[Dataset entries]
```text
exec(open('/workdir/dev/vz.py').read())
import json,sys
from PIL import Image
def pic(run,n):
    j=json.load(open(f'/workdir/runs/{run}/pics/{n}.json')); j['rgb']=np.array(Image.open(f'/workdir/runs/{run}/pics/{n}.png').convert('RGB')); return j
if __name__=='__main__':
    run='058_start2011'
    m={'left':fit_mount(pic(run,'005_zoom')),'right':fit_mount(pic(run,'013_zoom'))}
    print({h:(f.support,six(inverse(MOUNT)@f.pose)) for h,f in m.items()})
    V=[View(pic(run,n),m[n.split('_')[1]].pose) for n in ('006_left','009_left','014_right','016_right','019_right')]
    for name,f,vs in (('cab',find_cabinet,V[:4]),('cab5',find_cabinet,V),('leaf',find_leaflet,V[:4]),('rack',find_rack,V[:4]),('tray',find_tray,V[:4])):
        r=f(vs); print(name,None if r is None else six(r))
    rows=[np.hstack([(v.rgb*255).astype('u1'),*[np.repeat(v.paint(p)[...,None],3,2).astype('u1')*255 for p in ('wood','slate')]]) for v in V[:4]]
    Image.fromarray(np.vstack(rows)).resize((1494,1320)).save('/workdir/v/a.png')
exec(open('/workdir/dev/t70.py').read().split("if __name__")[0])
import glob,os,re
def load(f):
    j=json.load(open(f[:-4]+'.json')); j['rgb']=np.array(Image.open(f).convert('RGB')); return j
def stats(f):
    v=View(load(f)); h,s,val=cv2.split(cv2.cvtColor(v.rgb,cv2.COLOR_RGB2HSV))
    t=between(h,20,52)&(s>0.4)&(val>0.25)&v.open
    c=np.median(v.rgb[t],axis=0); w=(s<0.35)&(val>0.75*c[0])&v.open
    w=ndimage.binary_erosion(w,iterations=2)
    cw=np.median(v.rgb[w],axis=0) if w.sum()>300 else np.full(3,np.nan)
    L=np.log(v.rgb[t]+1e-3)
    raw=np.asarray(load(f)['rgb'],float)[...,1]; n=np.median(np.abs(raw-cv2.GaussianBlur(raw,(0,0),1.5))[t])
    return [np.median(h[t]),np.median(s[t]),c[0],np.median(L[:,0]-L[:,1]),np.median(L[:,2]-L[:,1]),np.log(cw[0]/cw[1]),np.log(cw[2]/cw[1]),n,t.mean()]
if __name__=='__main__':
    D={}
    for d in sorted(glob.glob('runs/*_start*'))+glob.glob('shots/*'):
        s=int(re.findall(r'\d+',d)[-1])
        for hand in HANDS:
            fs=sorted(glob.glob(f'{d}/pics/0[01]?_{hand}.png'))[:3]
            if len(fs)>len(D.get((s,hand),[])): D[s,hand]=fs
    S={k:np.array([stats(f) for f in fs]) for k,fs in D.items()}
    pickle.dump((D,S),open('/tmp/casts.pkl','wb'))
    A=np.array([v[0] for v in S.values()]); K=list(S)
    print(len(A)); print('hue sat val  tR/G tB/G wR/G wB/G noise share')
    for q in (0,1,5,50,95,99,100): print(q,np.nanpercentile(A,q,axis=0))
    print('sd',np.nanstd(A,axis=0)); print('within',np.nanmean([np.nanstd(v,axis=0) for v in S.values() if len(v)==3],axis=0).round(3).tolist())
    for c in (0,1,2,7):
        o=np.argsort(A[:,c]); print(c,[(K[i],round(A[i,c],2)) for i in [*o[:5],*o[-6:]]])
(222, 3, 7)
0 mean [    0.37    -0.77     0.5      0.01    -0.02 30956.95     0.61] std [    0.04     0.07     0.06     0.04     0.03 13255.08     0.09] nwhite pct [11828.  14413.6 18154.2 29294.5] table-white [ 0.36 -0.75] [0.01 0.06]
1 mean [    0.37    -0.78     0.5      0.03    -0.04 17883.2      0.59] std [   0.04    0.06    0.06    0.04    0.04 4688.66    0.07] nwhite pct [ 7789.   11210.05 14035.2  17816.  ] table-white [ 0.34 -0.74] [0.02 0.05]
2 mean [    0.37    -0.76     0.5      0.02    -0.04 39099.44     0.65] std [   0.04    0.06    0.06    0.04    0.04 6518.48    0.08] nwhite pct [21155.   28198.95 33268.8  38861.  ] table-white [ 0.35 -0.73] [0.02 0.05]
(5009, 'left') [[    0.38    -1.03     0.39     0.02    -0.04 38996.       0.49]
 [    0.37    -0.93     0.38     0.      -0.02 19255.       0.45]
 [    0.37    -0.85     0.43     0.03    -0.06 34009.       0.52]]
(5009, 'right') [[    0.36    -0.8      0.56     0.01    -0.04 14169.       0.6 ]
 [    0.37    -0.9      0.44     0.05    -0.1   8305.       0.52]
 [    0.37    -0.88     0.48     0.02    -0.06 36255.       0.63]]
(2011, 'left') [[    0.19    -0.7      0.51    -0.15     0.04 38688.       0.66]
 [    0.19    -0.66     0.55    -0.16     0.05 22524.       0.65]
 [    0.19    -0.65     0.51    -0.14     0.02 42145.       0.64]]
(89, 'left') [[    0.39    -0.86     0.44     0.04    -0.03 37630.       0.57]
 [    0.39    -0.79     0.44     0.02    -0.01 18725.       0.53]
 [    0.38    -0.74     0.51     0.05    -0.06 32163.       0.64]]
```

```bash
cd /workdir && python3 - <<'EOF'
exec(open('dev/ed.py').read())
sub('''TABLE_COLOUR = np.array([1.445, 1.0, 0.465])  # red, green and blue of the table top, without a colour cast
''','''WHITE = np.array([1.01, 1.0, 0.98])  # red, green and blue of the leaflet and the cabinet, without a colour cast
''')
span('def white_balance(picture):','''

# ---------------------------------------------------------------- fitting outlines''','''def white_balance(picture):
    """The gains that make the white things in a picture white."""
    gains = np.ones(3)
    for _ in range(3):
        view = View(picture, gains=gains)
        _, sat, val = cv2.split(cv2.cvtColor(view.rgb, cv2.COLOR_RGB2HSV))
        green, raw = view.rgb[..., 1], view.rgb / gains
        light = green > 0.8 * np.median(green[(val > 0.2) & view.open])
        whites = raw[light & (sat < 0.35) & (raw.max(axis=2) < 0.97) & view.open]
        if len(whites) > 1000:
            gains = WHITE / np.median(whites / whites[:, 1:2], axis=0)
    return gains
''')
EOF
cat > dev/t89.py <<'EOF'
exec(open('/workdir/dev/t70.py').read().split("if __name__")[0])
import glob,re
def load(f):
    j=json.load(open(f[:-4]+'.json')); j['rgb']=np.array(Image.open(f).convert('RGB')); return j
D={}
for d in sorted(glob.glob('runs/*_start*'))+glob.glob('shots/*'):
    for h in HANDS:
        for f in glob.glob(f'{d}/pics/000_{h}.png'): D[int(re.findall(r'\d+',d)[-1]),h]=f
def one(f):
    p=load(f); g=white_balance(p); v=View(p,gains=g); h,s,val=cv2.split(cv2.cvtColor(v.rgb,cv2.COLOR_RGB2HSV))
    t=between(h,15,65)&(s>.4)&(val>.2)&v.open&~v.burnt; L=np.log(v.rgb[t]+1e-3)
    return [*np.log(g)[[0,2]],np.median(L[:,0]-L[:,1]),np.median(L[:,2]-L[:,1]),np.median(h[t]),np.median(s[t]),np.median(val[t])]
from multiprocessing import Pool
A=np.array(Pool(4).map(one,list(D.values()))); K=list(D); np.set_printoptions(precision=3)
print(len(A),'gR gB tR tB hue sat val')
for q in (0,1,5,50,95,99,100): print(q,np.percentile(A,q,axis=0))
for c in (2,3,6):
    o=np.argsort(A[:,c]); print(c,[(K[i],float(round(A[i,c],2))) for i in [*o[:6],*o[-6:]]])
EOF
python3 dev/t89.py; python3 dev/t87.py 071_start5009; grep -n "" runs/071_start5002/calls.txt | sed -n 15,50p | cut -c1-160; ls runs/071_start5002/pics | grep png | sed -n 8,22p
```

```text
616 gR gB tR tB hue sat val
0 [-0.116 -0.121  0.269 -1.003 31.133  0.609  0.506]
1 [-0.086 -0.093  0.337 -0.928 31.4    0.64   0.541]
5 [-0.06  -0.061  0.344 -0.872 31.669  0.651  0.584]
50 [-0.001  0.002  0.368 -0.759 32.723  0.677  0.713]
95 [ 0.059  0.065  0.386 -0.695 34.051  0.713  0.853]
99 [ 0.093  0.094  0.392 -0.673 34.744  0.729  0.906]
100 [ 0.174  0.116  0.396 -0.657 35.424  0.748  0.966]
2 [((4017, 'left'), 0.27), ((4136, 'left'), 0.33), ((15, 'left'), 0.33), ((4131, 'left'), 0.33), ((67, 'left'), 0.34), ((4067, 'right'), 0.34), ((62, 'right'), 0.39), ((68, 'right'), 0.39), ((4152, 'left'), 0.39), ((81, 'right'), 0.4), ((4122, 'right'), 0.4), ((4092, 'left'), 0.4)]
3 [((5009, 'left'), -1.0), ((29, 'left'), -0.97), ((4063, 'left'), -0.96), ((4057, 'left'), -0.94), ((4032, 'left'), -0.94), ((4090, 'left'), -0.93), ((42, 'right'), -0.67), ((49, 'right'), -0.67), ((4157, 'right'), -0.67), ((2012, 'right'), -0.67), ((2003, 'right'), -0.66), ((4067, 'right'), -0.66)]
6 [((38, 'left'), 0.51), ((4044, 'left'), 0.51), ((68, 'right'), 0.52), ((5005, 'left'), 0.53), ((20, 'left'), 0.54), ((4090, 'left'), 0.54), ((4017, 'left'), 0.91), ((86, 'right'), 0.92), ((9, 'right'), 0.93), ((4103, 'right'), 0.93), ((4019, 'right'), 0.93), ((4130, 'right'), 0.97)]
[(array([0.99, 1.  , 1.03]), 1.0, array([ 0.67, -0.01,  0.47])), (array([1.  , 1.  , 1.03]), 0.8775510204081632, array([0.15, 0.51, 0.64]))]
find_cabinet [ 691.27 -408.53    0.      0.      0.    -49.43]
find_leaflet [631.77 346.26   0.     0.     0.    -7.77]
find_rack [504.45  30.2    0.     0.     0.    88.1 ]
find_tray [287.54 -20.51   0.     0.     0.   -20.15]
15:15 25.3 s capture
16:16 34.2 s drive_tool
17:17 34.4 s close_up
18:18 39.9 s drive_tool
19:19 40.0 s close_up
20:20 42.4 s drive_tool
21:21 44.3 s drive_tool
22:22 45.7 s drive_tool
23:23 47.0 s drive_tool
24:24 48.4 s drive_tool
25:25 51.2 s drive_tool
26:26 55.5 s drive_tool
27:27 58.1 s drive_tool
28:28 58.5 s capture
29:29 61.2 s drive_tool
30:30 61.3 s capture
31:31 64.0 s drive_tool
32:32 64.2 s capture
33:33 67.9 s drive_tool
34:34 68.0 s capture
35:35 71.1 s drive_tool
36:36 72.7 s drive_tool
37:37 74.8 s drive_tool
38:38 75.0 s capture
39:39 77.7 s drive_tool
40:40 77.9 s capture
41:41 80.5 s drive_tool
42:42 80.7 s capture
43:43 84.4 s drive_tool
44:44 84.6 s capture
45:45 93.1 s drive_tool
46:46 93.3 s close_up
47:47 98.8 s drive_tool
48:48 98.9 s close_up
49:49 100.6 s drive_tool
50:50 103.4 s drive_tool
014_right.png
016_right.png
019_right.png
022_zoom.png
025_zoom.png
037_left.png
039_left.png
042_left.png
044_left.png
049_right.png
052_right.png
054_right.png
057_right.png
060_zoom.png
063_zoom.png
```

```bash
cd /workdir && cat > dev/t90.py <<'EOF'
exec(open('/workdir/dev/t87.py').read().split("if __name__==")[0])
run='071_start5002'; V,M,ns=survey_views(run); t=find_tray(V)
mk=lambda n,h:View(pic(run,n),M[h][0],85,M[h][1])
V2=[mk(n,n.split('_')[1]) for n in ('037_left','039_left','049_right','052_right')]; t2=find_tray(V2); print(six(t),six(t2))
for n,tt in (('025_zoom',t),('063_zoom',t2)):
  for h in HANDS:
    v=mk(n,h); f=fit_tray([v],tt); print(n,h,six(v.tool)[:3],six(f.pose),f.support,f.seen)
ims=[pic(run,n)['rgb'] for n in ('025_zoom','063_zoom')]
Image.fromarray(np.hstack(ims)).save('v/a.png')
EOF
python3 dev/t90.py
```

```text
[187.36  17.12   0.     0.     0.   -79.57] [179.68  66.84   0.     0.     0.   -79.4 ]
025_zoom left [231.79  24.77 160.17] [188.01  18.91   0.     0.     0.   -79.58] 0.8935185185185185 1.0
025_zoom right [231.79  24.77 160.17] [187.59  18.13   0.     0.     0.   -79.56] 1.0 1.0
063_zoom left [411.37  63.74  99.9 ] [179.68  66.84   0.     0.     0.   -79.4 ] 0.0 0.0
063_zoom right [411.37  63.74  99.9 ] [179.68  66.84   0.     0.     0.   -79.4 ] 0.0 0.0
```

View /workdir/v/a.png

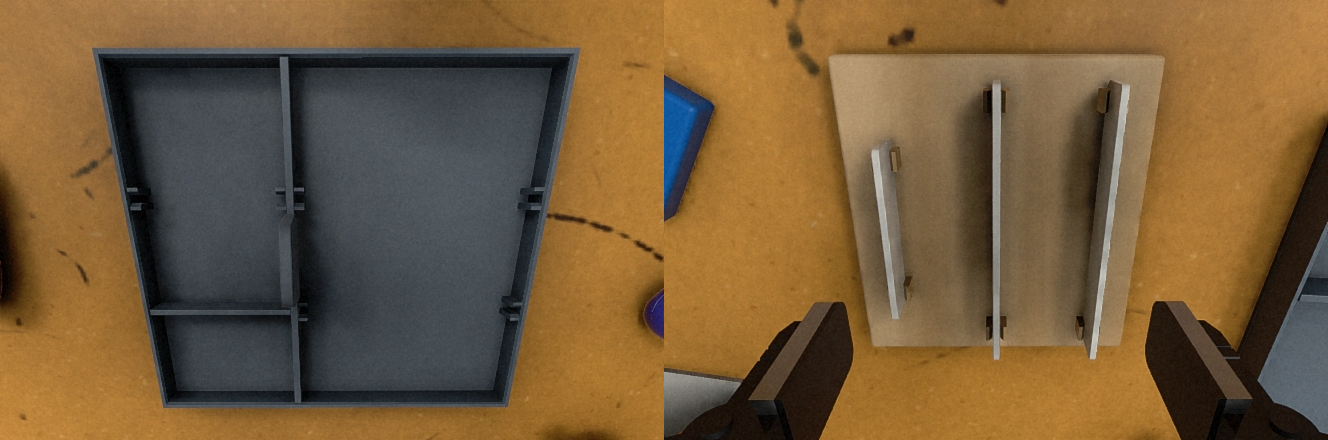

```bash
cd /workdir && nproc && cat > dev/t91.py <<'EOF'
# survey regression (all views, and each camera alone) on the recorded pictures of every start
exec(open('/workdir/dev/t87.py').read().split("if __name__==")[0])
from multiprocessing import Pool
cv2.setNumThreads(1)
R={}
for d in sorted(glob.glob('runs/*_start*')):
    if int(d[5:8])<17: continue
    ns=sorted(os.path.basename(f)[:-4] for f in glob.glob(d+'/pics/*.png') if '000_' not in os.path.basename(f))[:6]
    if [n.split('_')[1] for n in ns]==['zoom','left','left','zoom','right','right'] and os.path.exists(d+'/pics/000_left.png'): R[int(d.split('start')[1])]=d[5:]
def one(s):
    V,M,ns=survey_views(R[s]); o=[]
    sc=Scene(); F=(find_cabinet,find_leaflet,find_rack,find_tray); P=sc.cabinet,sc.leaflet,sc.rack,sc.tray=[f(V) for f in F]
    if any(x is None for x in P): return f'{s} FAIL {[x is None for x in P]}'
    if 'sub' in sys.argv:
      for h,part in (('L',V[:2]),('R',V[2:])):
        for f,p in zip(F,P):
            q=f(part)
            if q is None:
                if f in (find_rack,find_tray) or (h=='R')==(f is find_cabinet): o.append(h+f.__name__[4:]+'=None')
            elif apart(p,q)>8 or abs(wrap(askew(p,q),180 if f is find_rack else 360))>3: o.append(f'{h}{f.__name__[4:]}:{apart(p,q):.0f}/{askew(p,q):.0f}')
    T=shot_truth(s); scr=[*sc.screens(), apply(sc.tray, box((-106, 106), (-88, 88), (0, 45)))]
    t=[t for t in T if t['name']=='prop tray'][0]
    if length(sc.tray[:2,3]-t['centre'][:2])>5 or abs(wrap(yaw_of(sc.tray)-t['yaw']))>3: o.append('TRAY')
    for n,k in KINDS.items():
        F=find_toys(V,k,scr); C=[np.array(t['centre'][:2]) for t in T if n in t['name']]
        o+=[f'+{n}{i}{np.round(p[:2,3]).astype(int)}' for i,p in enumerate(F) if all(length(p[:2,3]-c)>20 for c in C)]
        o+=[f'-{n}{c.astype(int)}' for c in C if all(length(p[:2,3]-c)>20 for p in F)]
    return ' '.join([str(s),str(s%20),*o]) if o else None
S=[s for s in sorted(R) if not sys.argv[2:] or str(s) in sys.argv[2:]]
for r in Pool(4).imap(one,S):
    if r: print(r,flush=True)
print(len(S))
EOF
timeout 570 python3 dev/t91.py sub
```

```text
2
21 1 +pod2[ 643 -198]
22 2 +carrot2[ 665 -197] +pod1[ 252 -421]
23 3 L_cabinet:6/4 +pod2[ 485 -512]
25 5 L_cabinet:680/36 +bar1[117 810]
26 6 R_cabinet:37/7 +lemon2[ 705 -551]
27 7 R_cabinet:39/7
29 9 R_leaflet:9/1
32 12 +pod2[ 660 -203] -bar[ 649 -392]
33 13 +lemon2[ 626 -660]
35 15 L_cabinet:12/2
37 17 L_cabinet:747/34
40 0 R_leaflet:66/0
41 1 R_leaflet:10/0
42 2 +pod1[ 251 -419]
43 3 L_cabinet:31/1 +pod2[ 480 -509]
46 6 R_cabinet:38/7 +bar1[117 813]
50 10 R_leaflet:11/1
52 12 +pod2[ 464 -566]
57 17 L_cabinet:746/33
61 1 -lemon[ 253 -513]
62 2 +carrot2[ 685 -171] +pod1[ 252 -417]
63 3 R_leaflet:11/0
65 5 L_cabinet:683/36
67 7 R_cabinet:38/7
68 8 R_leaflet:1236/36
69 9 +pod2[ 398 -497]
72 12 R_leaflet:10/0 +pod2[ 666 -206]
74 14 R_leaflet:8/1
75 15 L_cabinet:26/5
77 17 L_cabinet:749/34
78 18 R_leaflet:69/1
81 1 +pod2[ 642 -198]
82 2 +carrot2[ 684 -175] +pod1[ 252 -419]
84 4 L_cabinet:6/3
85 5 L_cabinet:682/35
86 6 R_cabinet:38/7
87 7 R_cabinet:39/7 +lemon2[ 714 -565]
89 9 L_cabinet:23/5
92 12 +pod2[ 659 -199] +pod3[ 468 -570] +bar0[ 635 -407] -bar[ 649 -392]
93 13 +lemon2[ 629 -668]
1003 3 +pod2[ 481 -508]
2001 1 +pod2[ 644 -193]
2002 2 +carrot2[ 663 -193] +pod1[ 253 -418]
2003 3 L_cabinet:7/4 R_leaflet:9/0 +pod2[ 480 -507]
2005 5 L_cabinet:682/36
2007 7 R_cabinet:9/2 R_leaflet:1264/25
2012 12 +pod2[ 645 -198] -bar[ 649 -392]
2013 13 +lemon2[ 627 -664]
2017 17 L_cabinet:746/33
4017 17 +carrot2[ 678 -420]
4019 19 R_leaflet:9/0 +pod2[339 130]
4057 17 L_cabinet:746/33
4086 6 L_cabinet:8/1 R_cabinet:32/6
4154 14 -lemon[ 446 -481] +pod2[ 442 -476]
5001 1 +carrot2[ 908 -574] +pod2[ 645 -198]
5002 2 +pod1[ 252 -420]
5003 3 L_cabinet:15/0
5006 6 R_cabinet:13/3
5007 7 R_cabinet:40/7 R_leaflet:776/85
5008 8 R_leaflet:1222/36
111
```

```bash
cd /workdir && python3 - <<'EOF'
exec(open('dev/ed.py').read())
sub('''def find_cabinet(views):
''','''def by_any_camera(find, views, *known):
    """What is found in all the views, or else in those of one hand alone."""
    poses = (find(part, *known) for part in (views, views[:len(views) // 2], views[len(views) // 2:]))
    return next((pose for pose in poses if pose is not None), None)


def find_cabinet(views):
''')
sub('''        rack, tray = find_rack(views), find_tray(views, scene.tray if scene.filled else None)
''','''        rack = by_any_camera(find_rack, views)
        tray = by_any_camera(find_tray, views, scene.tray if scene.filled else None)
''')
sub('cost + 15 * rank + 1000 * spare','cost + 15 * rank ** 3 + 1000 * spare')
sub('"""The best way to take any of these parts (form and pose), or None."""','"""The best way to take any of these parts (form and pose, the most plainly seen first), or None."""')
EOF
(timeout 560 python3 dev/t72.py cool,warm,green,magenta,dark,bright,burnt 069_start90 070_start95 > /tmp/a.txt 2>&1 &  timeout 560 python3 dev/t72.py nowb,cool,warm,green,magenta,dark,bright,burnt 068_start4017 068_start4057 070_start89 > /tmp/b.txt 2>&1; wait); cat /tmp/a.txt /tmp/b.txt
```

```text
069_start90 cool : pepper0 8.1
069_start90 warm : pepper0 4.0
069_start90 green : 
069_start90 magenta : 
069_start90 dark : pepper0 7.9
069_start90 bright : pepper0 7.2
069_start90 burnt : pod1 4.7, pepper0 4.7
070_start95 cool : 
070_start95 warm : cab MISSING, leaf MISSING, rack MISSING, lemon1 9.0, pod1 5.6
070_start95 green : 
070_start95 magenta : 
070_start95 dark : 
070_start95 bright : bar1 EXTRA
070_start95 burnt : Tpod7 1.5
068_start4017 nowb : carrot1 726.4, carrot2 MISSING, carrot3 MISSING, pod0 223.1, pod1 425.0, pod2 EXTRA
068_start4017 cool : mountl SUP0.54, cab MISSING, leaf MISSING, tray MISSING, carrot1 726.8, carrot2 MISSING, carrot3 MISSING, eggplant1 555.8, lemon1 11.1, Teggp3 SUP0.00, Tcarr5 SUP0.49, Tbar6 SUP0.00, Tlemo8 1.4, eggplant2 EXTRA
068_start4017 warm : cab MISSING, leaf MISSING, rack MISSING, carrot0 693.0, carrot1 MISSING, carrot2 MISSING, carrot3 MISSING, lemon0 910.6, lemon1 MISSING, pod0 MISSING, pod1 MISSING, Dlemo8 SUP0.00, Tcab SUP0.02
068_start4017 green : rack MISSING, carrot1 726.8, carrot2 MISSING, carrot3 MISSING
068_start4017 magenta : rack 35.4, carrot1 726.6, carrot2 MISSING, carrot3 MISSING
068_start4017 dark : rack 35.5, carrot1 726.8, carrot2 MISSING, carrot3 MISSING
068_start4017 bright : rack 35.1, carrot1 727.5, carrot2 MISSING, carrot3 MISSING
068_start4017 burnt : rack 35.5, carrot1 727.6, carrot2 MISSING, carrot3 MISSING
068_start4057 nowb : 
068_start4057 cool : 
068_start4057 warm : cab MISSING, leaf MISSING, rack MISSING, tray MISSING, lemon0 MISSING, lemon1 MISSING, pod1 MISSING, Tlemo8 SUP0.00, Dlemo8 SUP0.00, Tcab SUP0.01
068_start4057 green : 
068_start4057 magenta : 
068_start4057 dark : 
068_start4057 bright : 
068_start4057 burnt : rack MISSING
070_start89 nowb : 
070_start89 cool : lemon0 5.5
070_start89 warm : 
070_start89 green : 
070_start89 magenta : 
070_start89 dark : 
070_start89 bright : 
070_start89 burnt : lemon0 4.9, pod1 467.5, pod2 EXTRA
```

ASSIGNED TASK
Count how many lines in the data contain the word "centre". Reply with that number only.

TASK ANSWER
2